Boost Clock (MHz) 2850? 2850? 2850 2750 2850?
VRAM Speed (Gbps) 20? 20? 19 19 18?
VRAM (GB) 16? 14? 12 10 9?
VRAM Bus Width 256? 224? 192 160 96?
L2 / Infinity Cache 36? 30.5? 18 13.5 9?
Render Output Units 120? 120? 80 80 96?
Texture Mapping Units 256? 224? 160 144 80?
TFLOPS FP32 (Boost) 23.3 20.4 14.6 12.7 7.3
TFLOPS FP16 (INT8 TOPS) 187 (374) 163 (327) 117 (233) 101 (203) 58 (117)
Bandwidth (GB/s) 640? 560? 456 380 216?
TBP (watts) 250? 250? 190 150 75?
Launch Date 2025? ? Dec 2024 Jan 2025 2025?
Launch Price $399? $329? $249 $219 $149?

We’ve known the Battlemage name officially for a long time, and in fact, we know the next two GPU families Intel plans to release in the coming years: Celestial and Druid. But Intel has now officially spilled the beans on the specifications, pricing, features, and more for the first two Battlemage (BMG) graphics cards, the B580 and B570.

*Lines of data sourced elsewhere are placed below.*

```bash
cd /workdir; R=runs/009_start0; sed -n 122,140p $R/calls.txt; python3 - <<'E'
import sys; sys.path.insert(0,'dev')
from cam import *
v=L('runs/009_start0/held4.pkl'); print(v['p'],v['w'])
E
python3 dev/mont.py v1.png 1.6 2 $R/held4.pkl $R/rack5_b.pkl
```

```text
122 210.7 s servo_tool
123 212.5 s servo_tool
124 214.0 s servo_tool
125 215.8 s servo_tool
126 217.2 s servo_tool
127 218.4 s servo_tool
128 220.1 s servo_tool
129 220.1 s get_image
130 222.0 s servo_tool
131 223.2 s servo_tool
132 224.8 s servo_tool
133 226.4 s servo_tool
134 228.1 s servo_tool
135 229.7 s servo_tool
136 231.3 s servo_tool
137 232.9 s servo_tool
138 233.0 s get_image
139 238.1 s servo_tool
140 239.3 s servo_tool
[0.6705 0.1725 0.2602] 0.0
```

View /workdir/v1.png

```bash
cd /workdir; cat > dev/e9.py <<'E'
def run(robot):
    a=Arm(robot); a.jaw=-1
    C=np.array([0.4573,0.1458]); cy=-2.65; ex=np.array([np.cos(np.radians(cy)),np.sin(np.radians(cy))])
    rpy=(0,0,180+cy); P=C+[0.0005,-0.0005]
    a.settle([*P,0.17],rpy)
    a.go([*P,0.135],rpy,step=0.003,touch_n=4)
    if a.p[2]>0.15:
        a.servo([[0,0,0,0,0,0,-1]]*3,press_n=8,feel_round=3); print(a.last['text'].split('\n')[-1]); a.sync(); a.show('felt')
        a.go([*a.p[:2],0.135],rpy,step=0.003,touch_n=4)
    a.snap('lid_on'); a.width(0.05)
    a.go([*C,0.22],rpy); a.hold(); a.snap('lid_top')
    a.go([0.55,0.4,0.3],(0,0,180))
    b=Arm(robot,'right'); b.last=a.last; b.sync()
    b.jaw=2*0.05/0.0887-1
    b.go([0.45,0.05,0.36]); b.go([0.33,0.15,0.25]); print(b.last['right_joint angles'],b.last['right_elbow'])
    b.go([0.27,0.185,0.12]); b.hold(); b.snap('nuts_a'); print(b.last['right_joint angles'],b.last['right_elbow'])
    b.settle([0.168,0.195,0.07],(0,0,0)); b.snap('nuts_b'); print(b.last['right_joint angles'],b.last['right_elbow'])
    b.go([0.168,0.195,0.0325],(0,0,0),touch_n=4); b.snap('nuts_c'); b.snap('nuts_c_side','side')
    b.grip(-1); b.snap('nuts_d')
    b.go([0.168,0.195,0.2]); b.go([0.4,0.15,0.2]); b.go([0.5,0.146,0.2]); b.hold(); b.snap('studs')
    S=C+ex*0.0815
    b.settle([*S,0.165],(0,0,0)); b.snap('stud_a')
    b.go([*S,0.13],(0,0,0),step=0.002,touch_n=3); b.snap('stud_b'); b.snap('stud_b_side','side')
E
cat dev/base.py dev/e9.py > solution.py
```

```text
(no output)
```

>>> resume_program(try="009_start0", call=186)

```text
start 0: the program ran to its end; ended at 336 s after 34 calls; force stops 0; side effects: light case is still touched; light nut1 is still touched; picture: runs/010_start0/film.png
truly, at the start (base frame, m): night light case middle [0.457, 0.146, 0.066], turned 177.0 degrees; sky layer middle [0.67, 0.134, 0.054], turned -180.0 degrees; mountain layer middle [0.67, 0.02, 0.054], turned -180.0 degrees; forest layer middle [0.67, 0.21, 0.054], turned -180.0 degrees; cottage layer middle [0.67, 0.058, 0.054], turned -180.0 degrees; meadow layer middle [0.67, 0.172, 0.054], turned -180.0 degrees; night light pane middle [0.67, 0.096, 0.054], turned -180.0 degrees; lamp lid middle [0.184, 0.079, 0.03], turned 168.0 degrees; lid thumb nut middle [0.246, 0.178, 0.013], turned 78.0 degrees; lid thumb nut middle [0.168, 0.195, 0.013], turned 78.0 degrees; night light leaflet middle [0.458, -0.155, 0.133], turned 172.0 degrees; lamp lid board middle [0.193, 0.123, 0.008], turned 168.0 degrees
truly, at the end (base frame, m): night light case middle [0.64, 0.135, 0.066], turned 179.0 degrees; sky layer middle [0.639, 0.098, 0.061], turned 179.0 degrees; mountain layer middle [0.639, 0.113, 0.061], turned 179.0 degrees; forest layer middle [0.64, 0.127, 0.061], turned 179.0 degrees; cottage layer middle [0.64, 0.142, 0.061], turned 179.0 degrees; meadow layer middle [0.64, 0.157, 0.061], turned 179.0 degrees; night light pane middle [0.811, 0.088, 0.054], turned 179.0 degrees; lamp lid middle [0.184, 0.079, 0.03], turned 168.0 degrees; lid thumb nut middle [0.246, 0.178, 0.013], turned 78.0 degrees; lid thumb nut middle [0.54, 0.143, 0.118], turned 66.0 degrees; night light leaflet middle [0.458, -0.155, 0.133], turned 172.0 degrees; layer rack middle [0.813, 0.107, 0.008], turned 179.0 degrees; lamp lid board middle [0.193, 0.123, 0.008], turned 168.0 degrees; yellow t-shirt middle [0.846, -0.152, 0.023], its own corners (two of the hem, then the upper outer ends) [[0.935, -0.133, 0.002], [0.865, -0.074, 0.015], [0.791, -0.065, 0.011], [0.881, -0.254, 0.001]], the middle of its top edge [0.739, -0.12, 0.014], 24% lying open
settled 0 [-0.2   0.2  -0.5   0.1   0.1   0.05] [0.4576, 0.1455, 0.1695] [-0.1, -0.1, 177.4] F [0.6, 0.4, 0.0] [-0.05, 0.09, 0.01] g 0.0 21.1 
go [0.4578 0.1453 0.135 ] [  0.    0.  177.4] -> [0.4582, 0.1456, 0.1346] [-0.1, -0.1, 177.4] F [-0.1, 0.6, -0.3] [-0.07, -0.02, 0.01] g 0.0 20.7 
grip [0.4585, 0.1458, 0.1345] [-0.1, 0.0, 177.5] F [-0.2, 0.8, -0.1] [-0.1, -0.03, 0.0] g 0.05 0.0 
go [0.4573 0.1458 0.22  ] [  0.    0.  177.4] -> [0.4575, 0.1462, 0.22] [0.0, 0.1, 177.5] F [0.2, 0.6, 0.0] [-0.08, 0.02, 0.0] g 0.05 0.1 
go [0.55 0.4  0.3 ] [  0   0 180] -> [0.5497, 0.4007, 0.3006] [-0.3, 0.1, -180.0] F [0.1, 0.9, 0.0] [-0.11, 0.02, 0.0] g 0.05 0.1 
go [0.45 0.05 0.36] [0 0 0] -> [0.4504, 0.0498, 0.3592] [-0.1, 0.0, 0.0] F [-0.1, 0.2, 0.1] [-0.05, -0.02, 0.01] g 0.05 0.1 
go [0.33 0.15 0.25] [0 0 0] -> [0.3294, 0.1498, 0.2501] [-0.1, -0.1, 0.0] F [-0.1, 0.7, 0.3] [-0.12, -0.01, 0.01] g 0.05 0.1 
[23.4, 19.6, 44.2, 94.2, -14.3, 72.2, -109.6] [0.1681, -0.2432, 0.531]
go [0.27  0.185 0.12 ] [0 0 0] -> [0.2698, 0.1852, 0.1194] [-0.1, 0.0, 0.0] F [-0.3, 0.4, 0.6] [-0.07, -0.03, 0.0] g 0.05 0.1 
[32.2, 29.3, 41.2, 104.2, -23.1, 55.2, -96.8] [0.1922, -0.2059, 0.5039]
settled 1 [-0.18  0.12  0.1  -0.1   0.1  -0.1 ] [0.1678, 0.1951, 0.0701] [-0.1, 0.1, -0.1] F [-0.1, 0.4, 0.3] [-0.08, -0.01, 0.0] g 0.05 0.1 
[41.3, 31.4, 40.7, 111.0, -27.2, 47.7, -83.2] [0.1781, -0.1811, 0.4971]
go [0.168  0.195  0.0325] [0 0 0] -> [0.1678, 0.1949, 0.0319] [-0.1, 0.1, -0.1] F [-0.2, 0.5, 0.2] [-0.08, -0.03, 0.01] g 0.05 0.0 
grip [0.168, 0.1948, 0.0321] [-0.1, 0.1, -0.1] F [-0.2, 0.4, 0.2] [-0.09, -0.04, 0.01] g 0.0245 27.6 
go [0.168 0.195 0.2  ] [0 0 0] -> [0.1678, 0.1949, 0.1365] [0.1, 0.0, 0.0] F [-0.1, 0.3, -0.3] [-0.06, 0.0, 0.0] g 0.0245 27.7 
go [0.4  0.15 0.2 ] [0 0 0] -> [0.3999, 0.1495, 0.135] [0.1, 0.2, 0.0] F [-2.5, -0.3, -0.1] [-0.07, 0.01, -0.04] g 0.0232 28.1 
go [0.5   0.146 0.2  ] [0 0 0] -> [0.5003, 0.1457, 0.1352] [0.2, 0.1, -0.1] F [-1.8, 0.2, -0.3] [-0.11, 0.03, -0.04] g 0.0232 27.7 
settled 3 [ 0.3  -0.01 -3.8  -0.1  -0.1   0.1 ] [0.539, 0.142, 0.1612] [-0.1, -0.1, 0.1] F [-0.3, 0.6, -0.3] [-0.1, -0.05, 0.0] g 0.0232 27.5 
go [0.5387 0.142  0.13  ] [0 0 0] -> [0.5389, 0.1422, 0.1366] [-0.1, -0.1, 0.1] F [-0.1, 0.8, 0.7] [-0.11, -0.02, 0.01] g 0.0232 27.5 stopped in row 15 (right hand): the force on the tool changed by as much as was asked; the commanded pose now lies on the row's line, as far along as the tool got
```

Most of the details line up with recent leaks, and we also have our own performance results from the B580 along with Intel’s own performance estimates. These are mainstream to budget graphics cards that deliver a good value, especially in games where the drivers work as expected. If you play older games or esoteric stuff, you may encounter more issues.

The other three GPUs in the above table are, for now, speculative on our part. There have been rumors of a BMG-G10 GPU for a while now, and there’s potentially a third BMG-31 GPU in the works as well, but no hard details have been given so far. It’s not even clear on whether BMG-10 will be the biggest chip, or if BMG-31 will be larger.

If Intel sticks with the naming pattern established with Arc Alchemist, we anticipate at least seeing an Arc B770 and B750 from the largest chip, and then the B380 from whatever ends up as the smallest chip. However, there’s an alternate rumor that says we could see a 48 Xe-core Battlemage GPU with a 384-bit memory interface and 24GB of VRAM. Large grains of salt are in order and we suspect — as indicated in the table — that the largest Battlemage GPU will stick with 32 Xe-cores.

Given the B580 lands about 10% ahead of the RTX 4060 overall based on our testing, the B770 with 60% more GPU cores and 33% more memory and bandwidth should be about 50% faster. That would potentially put it as high the RTX 4070 Super, maybe even the RTX 4070 Ti Super, based on our GPU benchmarks hierarchy. But again, drivers and support tend to be more of a wildcard with Intel and so some games may not run as well.

The middle-tier B750 on the other hand represents a lot of unknowns. Could it have 16GB of memory as well? Yes. Or Intel could disable one memory channel and give it 14GB — like the B570 has 10GB using the BMG-G21 GPU. And finally there’s the question of an even lower tier B380, which may or may not exist. The potential profits from sub-$150 GPUs has all but vanished these days.

We anticipate any remaining Battlemage GPUs will launch in 2025, and sooner rather than later would be prudent since Nvidia and AMD are also launching new GPUs, but we’ll have to wait and see what Intel can manage to put together.